The wine is then made at Lafage’s Maury-based property Château Saint-Roch, bottled in France and then sold through Domaine of the Bee’s online wine club, in bag-in-box through BIB, and to the on-trade through Berkmann.
The relationship with Lafage extends to the additional regular supply of fruit for two of the seven Domaine’s wines, a rosé and a white – Bee Pink and Field of the Bee – and occasional fruit, for example, for the 2018 Bee-Side.
Taronja de Gris (Catalan for ‘orange’) is a new joint venture between the two of them, which is an orange wine made (in 2017) from Grenache Gris (75%) and Grenache Blanc that Howard-Sneyd prefers to call “a red wine made with pink grapes,” hence the label design which is a psychedelic swirl of pink and orange that looks like it can’t make up its own mind what it wants to be… that, or the artist drank the contents before getting out the brushes! (NB the blend has changed with this wine in the ’18 and ’19 vintages)

Taronja de Gris
We taste the Taronja 2017 over a lunch of pigs cheeks and chips in Café de la Placette in Maury’s Place de la Révolution that turns into this tiny wine town’s hub of activity during harvest – a motley crew of pickers and travellers already settling down for the afternoon, fruit-laden tractors rattling down the town’s only, central highway.
The wine is fresh, spicy, with a tannic grip and texture and a lasting bitter twist on the finish. I liked it a lot although getting hold of some may prove difficult as output is small and demand strong.
Of the other wines the Domaine’s second wine, Bee-Side Grenache 2018, was surprisingly light on its feet and perfect for quaffing with food. The wine was originally devised as a cute way of coping with a 2014 harvest that yielded fruit that couldn’t make it into the eponymous top cuvée, with a smart label designed (as Taronja is) by Neil Tully of Amphora Design.
Good too to taste the Domaine of the Bee Carignan (100%) so close to La Roque, the single vineyard that supplies it, the dark, broody, bramble fruit pairing well with the pigs cheeks.
In a year of lockdown and confinement it’s good to get out into a vineyard and eat al fresco in a region that has been spared the worst of Covid – the Languedoc Roussillon has had relatively few cases or deaths. As for Domaine of the Bee, things continue to do well, with its wines picking up good notices and considerable ‘column inches’ for a boutique label that releases just 12,000 bottles a year.

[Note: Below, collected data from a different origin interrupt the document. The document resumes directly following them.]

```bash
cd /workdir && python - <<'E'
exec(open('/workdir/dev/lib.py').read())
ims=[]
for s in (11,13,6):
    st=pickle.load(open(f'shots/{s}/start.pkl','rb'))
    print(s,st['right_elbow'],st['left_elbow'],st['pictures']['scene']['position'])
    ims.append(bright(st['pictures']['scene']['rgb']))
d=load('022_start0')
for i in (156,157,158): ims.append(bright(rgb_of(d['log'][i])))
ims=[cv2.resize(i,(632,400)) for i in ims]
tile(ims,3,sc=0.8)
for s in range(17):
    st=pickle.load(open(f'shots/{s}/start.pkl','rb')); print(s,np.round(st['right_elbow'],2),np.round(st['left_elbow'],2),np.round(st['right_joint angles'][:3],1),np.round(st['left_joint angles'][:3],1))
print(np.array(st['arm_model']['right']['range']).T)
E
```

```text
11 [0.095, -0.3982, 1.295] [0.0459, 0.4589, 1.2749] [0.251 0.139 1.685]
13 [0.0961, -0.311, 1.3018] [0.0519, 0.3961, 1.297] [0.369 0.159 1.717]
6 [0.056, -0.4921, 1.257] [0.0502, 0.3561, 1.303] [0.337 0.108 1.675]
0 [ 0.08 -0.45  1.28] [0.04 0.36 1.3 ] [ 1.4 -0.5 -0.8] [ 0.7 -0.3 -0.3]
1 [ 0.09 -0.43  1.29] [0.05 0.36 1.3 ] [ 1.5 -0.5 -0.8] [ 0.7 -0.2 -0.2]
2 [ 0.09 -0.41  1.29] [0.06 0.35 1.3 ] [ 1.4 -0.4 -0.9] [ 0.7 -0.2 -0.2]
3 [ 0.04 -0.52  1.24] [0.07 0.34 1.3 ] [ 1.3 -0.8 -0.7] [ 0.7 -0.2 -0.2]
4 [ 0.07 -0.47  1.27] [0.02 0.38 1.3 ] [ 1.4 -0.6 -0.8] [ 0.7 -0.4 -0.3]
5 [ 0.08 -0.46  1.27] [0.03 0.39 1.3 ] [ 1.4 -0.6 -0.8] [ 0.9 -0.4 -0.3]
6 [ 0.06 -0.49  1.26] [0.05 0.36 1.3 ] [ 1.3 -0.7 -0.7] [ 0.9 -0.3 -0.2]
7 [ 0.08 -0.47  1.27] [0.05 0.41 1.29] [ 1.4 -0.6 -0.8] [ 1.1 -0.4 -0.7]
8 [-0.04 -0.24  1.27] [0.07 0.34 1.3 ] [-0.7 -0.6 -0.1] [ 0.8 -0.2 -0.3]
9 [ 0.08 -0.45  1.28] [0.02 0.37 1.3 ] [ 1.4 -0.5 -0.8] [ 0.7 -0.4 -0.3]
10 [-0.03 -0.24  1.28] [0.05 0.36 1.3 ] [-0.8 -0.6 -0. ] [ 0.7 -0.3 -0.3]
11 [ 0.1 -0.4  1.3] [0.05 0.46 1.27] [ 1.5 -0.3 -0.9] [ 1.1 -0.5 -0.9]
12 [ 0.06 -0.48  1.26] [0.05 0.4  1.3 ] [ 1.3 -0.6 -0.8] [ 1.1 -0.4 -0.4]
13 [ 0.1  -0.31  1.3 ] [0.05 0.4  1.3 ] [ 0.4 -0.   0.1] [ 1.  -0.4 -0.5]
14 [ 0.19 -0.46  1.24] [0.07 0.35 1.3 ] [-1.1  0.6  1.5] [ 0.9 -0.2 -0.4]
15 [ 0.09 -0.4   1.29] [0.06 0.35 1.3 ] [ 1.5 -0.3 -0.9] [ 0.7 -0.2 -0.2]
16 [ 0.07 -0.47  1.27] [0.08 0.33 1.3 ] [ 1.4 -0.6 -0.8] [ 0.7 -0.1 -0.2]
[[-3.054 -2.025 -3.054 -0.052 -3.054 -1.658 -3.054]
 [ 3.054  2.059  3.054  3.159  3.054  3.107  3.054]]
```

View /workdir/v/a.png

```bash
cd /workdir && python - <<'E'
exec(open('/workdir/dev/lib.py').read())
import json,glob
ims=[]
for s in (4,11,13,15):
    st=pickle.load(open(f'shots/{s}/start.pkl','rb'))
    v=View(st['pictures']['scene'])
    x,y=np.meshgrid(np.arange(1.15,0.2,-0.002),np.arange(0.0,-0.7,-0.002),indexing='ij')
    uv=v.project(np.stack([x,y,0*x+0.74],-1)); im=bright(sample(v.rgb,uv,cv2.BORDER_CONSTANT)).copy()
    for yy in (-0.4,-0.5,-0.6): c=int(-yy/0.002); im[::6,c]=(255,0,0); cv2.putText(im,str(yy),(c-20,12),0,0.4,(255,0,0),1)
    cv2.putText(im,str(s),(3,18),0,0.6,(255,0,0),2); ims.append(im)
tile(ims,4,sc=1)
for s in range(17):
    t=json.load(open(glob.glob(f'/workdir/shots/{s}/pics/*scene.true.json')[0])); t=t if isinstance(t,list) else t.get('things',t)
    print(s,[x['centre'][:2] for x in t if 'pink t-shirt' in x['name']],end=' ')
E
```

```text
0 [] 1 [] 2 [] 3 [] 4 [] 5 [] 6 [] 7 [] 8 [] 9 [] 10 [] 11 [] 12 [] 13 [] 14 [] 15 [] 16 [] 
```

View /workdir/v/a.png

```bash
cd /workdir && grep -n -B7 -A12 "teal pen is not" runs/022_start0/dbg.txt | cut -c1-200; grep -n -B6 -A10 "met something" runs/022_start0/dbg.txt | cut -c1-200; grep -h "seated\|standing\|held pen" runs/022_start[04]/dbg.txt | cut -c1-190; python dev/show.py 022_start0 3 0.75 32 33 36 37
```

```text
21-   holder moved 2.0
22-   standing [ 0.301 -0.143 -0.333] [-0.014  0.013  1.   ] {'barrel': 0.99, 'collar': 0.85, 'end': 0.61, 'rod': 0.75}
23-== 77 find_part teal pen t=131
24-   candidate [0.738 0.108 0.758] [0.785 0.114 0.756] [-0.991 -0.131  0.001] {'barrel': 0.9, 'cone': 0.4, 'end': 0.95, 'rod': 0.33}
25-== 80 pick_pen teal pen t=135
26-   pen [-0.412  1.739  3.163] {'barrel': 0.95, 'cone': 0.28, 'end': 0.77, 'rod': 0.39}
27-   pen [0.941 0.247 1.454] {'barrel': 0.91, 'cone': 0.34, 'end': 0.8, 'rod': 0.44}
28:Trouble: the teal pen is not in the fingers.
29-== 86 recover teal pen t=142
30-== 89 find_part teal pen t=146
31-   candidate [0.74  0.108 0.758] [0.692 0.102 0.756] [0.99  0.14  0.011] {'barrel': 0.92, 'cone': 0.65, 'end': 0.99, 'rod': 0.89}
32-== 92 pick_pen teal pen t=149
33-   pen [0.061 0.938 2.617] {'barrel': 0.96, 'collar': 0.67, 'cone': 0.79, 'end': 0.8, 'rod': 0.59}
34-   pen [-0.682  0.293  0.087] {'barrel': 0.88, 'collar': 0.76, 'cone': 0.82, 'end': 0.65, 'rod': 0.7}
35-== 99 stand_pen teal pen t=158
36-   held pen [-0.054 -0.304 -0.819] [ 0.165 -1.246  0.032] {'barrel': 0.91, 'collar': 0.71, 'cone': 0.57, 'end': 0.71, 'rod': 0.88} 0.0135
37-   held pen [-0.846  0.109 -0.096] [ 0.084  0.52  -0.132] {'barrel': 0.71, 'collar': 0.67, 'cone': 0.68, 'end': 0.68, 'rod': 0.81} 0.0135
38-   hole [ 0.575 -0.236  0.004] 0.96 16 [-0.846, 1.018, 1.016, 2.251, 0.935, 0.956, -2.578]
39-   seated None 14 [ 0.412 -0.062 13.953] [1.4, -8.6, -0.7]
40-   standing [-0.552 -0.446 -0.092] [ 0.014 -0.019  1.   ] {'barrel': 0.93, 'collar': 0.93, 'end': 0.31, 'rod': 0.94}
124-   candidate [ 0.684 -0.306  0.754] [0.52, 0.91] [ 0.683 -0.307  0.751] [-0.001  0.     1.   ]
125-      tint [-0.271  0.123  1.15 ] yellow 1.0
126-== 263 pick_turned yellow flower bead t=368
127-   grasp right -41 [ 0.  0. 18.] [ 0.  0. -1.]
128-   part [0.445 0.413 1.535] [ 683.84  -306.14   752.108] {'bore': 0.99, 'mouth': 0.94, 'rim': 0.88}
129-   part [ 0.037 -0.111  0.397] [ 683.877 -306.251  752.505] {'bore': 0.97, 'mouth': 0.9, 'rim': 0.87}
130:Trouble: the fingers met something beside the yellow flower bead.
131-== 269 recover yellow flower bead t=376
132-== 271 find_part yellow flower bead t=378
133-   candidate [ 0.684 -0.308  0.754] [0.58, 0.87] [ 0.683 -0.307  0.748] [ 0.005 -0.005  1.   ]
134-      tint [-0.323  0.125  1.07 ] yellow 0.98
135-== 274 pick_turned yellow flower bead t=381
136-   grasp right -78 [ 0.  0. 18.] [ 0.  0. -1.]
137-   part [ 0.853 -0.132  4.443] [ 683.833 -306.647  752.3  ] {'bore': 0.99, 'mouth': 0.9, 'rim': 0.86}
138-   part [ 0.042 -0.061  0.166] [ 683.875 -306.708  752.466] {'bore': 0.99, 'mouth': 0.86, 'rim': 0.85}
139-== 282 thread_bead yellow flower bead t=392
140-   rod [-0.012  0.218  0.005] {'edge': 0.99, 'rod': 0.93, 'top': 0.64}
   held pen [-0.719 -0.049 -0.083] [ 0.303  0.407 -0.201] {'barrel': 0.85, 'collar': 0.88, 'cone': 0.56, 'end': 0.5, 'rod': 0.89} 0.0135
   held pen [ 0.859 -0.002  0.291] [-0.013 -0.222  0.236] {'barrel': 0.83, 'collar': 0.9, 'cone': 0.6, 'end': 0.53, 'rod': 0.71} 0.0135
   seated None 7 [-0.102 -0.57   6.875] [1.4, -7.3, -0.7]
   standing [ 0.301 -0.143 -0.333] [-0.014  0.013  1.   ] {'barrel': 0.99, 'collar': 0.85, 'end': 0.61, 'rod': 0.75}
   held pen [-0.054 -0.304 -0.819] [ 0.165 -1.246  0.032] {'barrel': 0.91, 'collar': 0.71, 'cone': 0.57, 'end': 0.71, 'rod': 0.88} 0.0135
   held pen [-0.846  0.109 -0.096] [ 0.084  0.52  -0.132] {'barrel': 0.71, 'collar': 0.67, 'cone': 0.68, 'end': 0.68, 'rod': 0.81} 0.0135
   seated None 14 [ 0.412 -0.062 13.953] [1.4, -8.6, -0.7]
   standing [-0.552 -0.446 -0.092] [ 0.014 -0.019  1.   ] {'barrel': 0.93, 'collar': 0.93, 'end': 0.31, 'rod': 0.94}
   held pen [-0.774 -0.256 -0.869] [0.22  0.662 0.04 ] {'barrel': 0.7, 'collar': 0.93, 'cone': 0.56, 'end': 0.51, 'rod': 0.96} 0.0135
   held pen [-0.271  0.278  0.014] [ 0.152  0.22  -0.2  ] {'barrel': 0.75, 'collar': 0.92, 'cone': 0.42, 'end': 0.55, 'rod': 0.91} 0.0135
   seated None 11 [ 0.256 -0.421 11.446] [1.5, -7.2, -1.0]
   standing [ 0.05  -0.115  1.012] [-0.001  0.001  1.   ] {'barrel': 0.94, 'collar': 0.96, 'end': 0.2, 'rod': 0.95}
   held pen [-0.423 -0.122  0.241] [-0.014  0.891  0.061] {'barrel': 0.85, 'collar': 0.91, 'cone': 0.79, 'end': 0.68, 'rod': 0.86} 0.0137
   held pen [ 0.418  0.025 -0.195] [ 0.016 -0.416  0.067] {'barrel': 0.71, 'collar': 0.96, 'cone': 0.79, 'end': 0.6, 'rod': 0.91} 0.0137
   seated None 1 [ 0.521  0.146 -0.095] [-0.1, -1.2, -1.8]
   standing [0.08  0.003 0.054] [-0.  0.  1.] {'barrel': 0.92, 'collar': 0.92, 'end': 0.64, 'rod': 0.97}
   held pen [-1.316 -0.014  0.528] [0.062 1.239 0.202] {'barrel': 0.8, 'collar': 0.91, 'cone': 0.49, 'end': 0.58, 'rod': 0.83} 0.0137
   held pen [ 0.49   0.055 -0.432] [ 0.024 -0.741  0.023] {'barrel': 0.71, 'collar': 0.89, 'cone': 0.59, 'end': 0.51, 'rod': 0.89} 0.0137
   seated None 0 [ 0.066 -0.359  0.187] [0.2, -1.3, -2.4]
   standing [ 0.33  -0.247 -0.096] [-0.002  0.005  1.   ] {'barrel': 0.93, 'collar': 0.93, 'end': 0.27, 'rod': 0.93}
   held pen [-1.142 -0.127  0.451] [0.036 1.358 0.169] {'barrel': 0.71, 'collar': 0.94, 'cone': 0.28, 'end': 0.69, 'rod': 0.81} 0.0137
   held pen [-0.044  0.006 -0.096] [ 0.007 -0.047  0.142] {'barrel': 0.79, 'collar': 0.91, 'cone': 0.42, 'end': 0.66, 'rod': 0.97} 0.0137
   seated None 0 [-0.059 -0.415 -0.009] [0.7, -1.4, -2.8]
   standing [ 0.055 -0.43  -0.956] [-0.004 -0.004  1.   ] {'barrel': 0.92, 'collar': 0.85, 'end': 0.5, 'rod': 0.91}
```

“We’ve actually had a very good year,” Howard-Sneyd says over espresso, although in March when he couldn’t get his white or rosé bottled in France this “existential problem” was only overcome by importing in bulk under the auspices of BIB Wine. “So from the point of being told that the bottling plant was shut, to having the wine bottled in the UK was just four weeks,” he says.

Impromptu punchdown at Château Saint-Roch
Of the total wine Domaine of the Bee exports, 80-85% comes into the UK, with three-quarters of that accounted for by the Wine Club; 15% goes to other markets such as Hong Kong, the US and Canada. Although, as with all things to do with the Domaine it all seems pretty fluid – the cepage often informed by what’s available, or what works, whether that be percentages of whole bunch used or ageing formats.
One can’t help but be swept up by his enthusiasm as he plunges his arm into an open-top barrel of Grenache, just starting to ferment in Château Saint-Roch, or as he tears off the wrapper of a new barrel that has, for the first time, got his logo printed on it –“Look, you’ll be the first person to see this!” For a Master of Wine, who has lived and breathed the stuff all his life, he is clearly having the time of his life.